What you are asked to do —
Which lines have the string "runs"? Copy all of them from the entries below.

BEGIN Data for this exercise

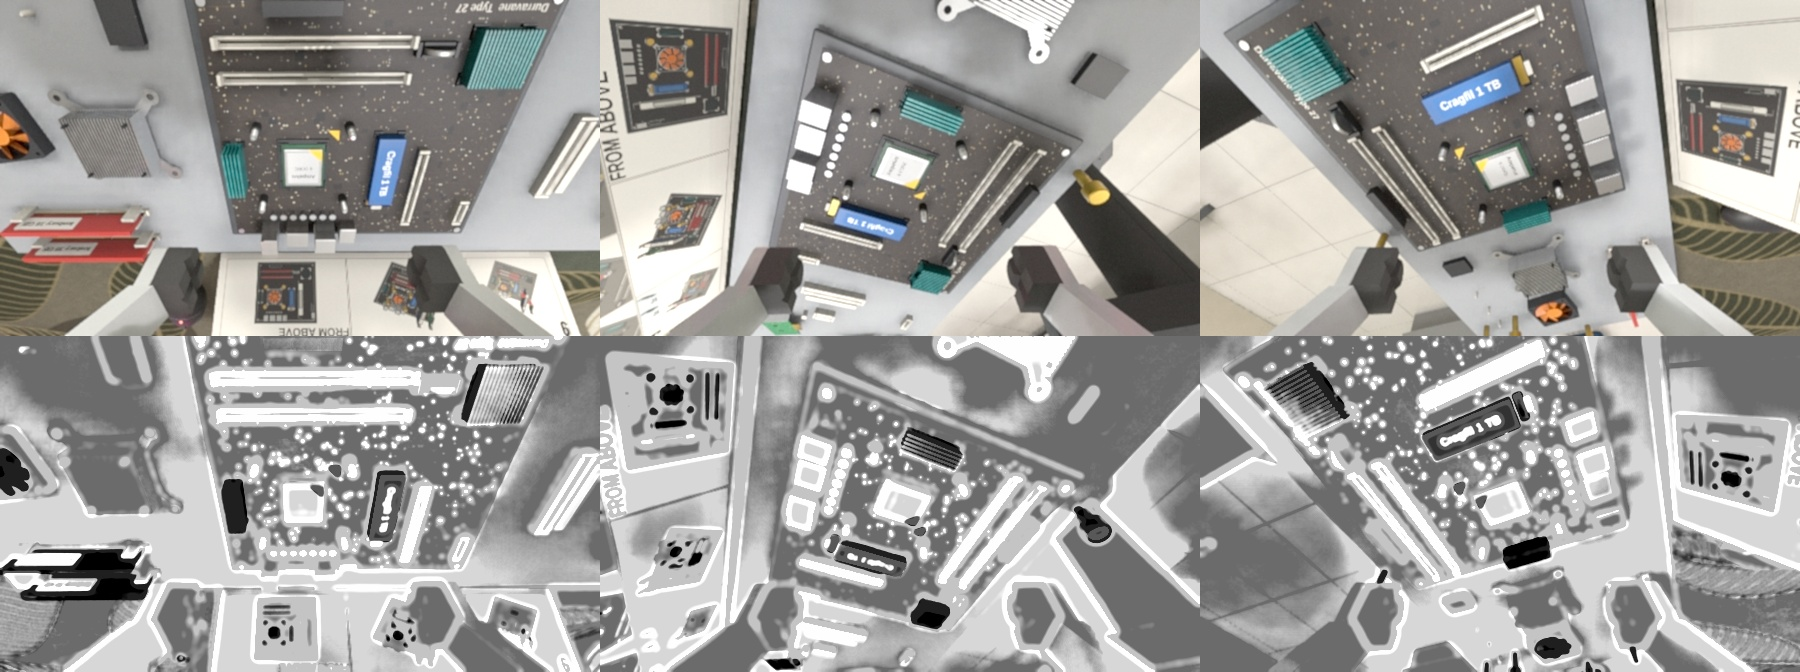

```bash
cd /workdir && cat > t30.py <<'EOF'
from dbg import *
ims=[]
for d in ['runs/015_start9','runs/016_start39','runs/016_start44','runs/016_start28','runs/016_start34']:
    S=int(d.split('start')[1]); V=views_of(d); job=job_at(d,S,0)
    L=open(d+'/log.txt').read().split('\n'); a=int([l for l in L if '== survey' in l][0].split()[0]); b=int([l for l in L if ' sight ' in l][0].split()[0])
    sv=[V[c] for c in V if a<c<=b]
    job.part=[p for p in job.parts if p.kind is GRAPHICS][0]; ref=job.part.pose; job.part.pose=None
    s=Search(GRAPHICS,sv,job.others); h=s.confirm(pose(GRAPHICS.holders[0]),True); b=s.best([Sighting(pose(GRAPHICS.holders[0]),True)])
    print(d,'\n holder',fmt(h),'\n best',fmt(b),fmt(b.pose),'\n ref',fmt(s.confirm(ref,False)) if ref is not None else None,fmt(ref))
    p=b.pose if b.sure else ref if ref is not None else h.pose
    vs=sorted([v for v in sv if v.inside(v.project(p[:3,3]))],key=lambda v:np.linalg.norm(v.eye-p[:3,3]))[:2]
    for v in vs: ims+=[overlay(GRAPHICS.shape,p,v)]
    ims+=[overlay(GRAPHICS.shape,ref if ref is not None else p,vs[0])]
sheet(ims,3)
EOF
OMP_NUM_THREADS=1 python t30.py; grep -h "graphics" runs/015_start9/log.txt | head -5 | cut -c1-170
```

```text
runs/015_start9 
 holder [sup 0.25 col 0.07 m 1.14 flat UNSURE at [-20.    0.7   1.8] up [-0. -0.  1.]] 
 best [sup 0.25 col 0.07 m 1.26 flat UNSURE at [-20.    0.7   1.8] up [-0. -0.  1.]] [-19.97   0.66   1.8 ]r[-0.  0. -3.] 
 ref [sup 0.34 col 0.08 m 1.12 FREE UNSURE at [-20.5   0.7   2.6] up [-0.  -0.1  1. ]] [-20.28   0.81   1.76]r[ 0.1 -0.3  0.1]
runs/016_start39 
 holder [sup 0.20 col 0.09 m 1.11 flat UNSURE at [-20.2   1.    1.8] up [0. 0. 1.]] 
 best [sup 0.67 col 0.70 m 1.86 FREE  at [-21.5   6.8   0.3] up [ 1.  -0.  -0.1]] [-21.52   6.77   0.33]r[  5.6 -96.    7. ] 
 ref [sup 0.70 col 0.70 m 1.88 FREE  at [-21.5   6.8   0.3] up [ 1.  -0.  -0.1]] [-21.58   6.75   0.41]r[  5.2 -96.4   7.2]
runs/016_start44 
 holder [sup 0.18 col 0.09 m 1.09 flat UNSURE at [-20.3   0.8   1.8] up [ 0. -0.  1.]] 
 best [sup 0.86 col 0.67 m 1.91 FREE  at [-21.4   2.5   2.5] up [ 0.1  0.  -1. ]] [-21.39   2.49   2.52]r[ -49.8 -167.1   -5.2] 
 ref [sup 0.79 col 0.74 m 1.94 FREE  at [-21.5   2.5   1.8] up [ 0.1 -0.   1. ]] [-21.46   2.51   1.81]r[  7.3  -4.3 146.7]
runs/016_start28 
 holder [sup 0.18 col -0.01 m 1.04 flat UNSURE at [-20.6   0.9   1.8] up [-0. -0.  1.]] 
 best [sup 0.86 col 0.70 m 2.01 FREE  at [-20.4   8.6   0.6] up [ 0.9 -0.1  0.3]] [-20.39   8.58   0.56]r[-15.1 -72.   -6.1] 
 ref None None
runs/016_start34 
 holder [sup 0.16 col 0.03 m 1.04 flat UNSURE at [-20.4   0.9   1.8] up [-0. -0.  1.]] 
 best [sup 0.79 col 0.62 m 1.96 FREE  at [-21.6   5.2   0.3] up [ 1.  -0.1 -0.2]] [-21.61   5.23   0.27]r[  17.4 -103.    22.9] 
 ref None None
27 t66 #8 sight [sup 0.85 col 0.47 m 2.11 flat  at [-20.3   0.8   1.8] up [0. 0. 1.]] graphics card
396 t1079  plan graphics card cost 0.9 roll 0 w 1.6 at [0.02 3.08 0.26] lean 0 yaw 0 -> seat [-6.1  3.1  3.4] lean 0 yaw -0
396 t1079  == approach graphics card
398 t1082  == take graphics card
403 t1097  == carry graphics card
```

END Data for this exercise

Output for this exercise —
for d in ['runs/015_start9','runs/016_start39','runs/016_start44','runs/016_start28','runs/016_start34']:
OMP_NUM_THREADS=1 python t30.py; grep -h "graphics" runs/015_start9/log.txt | head -5 | cut -c1-170
runs/015_start9 
runs/016_start39 
runs/016_start44 
runs/016_start28 
runs/016_start34 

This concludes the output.